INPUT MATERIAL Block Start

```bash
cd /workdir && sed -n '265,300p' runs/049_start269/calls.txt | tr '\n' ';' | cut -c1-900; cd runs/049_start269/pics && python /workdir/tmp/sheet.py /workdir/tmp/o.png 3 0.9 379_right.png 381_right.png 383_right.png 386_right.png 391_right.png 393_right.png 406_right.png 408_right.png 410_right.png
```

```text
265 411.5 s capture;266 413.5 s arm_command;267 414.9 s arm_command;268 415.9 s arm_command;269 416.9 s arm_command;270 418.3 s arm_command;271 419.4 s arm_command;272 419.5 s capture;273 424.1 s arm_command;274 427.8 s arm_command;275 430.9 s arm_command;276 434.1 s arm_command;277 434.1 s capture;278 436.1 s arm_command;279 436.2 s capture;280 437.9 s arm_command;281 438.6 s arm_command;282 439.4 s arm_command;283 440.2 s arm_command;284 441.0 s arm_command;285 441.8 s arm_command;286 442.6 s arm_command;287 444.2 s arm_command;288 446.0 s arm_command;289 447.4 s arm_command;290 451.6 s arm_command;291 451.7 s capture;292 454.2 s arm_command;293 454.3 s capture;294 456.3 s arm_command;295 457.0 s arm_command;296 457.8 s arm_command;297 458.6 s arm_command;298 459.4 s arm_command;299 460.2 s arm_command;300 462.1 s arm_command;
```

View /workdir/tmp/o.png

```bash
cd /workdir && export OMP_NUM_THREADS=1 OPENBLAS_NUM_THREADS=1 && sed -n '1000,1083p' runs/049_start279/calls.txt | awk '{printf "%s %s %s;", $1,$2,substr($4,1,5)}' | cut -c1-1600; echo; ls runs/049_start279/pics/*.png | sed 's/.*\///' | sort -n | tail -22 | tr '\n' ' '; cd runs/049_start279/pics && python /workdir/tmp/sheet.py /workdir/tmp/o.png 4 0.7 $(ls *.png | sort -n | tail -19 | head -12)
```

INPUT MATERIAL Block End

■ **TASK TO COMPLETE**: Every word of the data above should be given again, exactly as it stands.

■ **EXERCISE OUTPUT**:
```bash
cd /workdir && sed -n '265,300p' runs/049_start269/calls.txt | tr '\n' ';' | cut -c1-900; cd runs/049_start269/pics && python /workdir/tmp/sheet.py /workdir/tmp/o.png 3 0.9 379_right.png 381_right.png 383_right.png 386_right.png 391_right.png 393_right.png 406_right.png 408_right.png 410_right.png
```

```text
265 411.5 s capture;266 413.5 s arm_command;267 414.9 s arm_command;268 415.9 s arm_command;269 416.9 s arm_command;270 418.3 s arm_command;271 419.4 s arm_command;272 419.5 s capture;273 424.1 s arm_command;274 427.8 s arm_command;275 430.9 s arm_command;276 434.1 s arm_command;277 434.1 s capture;278 436.1 s arm_command;279 436.2 s capture;280 437.9 s arm_command;281 438.6 s arm_command;282 439.4 s arm_command;283 440.2 s arm_command;284 441.0 s arm_command;285 441.8 s arm_command;286 442.6 s arm_command;287 444.2 s arm_command;288 446.0 s arm_command;289 447.4 s arm_command;290 451.6 s arm_command;291 451.7 s capture;292 454.2 s arm_command;293 454.3 s capture;294 456.3 s arm_command;295 457.0 s arm_command;296 457.8 s arm_command;297 458.6 s arm_command;298 459.4 s arm_command;299 460.2 s arm_command;300 462.1 s arm_command;
```

View /workdir/tmp/o.png

```bash
cd /workdir && export OMP_NUM_THREADS=1 OPENBLAS_NUM_THREADS=1 && sed -n '1000,1083p' runs/049_start279/calls.txt | awk '{printf "%s %s %s;", $1,$2,substr($4,1,5)}' | cut -c1-1600; echo; ls runs/049_start279/pics/*.png | sed 's/.*\///' | sort -n | tail -22 | tr '\n' ' '; cd runs/049_start279/pics && python /workdir/tmp/sheet.py /workdir/tmp/o.png 4 0.7 $(ls *.png | sort -n | tail -19 | head -12)
```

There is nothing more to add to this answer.